Visual-tactile carry-over effects of global/local processing (attention to the whole, versus the details) have been reported under active touch conditions. We investigated whether carry-over effects of global/local processing also occur for passive touch and whether global/local processing has differential effects on affective and discriminative aspects of touch. Participants completed two tactile tasks involving pleasantness rating and discrimination of a set of tactile vibrations before and after completing a version of the Navon task that encouraged a focus on the global (n = 30), local (n = 30), or both (n = 30) features of a series of visual stimuli. In line with previous research suggesting a link between global processing and positive emotion, global processing increased pleasantness ratings of high (but not low) frequency tactile vibrations. Local processing did not improve the ability to discriminate between vibrations of different frequencies, however. There was some evidence of a tactile-visual carry-over effect; prior local processing of tactile vibrations reduced global precedence during the Navon task in the control group. We have shown carry-over effects of global versus local processing on passive touch perception.

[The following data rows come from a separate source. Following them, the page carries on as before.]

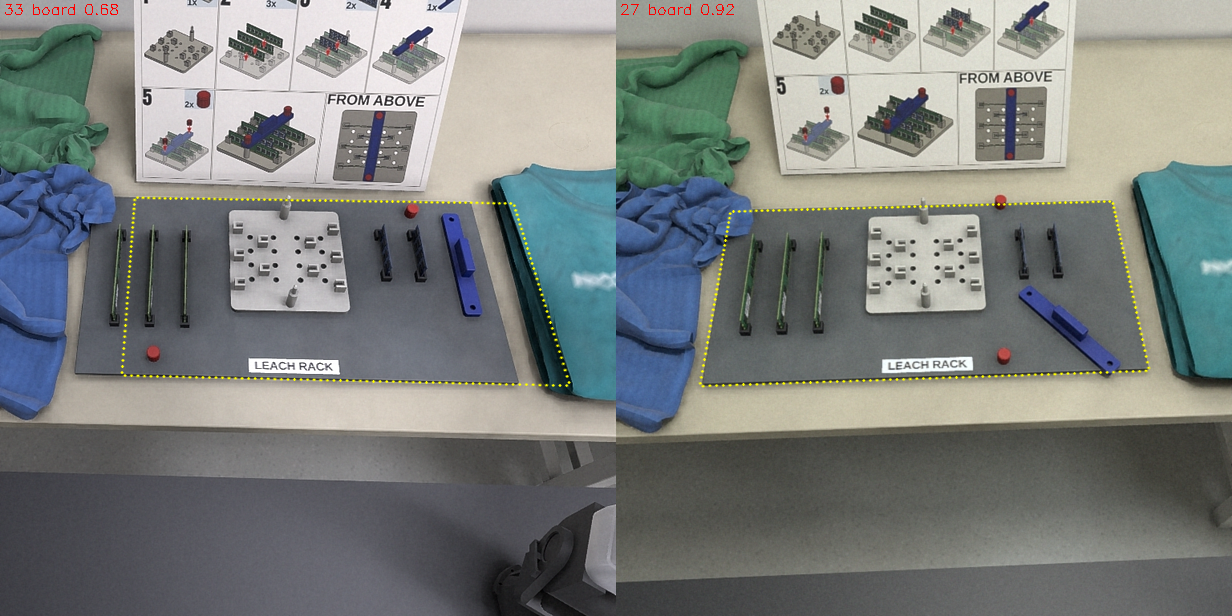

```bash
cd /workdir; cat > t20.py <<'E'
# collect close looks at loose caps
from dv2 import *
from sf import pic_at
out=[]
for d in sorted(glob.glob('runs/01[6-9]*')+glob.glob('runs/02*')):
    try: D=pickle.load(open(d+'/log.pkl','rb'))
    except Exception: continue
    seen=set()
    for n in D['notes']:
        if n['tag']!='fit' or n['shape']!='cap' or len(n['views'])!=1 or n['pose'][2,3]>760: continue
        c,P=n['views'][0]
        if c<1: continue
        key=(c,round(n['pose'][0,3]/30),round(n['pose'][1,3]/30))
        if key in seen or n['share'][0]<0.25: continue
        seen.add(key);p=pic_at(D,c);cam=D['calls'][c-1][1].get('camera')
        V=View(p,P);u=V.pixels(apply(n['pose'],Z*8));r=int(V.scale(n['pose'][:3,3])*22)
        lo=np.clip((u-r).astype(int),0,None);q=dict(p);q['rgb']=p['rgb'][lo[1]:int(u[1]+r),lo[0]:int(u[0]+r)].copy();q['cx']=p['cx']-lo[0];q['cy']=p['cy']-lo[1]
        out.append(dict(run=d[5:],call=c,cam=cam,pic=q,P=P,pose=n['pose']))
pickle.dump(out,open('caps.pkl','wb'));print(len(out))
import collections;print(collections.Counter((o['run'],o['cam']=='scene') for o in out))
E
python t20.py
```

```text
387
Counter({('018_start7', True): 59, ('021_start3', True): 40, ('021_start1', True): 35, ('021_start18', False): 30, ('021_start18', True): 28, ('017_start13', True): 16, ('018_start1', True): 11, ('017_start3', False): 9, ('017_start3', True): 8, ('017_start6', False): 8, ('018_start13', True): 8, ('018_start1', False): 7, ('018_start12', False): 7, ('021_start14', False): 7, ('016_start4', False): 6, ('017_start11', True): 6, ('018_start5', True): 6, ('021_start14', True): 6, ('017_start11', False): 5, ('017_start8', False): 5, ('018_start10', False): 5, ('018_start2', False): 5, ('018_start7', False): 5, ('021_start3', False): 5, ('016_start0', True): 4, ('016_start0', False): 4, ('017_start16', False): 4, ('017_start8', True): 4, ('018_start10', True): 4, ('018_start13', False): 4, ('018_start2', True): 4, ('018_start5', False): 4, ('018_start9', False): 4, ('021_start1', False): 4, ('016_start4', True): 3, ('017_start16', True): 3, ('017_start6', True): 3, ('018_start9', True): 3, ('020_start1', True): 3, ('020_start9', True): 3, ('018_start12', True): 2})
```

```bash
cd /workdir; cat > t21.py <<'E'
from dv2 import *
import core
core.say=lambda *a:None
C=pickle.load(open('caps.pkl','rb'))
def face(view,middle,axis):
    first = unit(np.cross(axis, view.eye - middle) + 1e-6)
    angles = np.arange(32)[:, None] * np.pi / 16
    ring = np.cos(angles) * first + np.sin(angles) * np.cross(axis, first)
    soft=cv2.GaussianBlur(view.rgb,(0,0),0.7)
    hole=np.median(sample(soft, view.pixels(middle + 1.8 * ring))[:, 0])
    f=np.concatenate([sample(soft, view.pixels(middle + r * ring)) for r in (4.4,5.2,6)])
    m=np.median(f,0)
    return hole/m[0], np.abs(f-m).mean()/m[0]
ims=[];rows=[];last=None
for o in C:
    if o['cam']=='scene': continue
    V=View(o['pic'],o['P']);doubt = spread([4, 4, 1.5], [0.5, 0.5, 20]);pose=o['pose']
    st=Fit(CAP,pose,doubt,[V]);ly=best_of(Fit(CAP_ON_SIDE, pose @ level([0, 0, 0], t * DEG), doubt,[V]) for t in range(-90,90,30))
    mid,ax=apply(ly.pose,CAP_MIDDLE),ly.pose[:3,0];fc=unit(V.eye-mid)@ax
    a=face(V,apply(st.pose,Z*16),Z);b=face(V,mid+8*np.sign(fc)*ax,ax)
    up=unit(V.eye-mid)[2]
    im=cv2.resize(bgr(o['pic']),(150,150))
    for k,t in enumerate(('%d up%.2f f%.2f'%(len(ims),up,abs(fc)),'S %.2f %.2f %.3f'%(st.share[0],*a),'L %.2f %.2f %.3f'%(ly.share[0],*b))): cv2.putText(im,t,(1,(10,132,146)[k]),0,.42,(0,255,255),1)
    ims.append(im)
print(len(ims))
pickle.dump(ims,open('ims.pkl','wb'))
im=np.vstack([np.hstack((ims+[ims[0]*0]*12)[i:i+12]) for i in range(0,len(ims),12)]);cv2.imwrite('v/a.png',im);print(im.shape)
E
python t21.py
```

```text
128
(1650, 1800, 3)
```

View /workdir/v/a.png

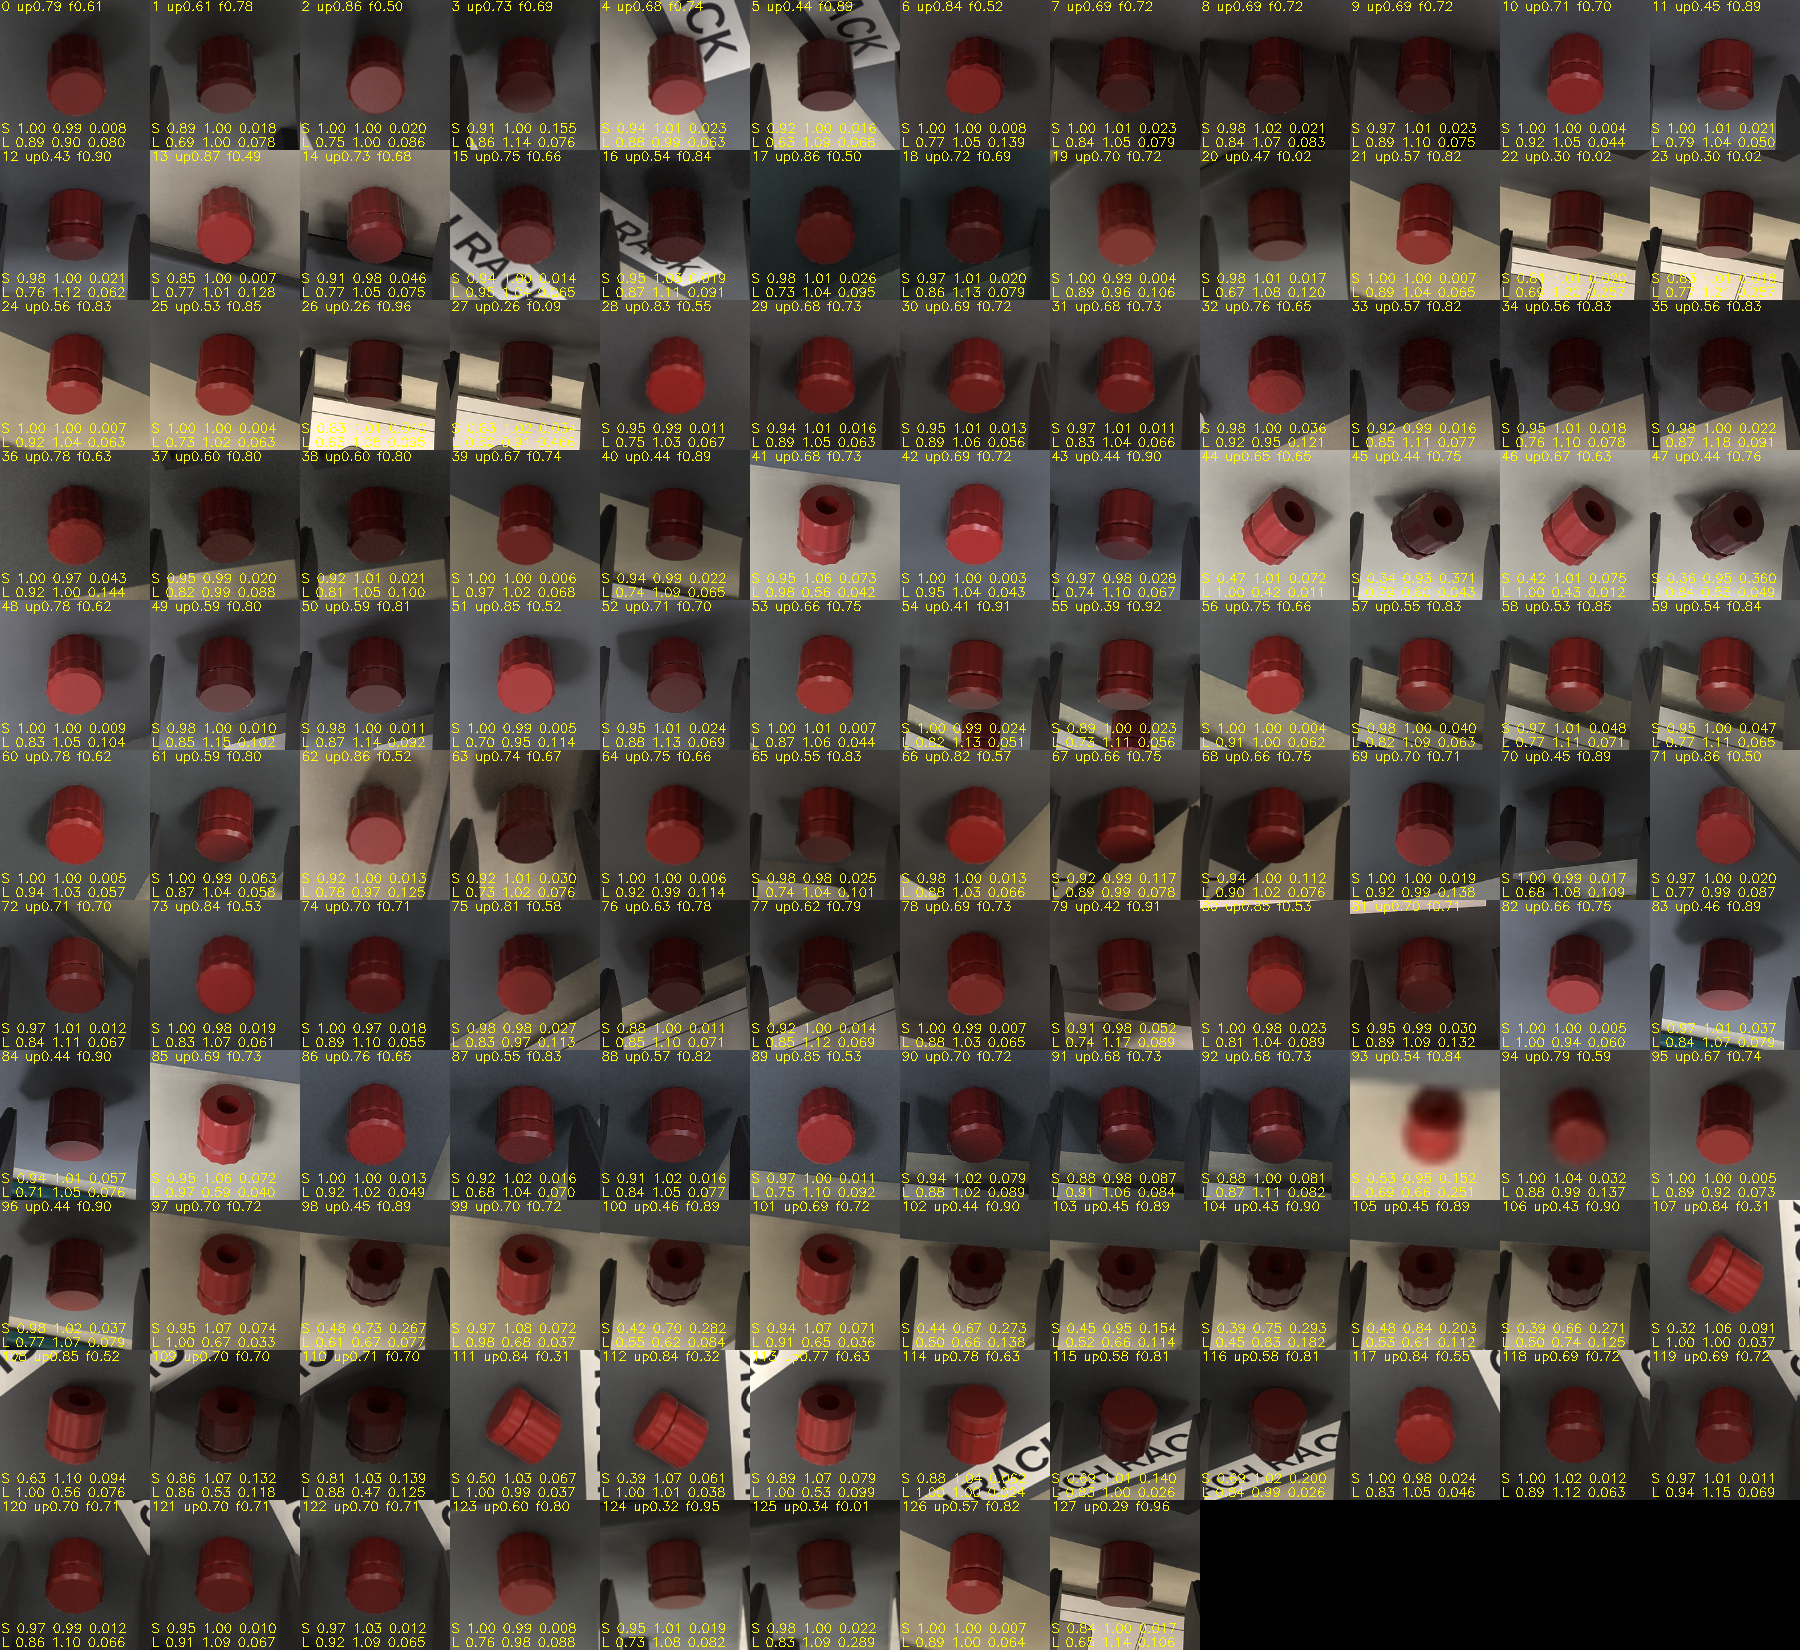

These findings provide further evidence suggesting that a common perceptual mechanism determines processing level across modalities and show for the first time that prior global processing affects the pleasantness of touch.

Item Type: Article
Additional Information: This is an Accepted Manuscript of an article published by Taylor & Francis in The Quarterly Journal of Experimental Psychology on 27 November 2015, available online : http://dx.doi.org/10.1080/17470218.2015.1120333
Uncontrolled Keywords: 1701 Psychology, 1702 Cognitive Science
Subjects: R Medicine > RC Internal medicine > RC1200 Sports Medicine
Divisions: Natural Sciences & Psychology (closed 31 Aug 19)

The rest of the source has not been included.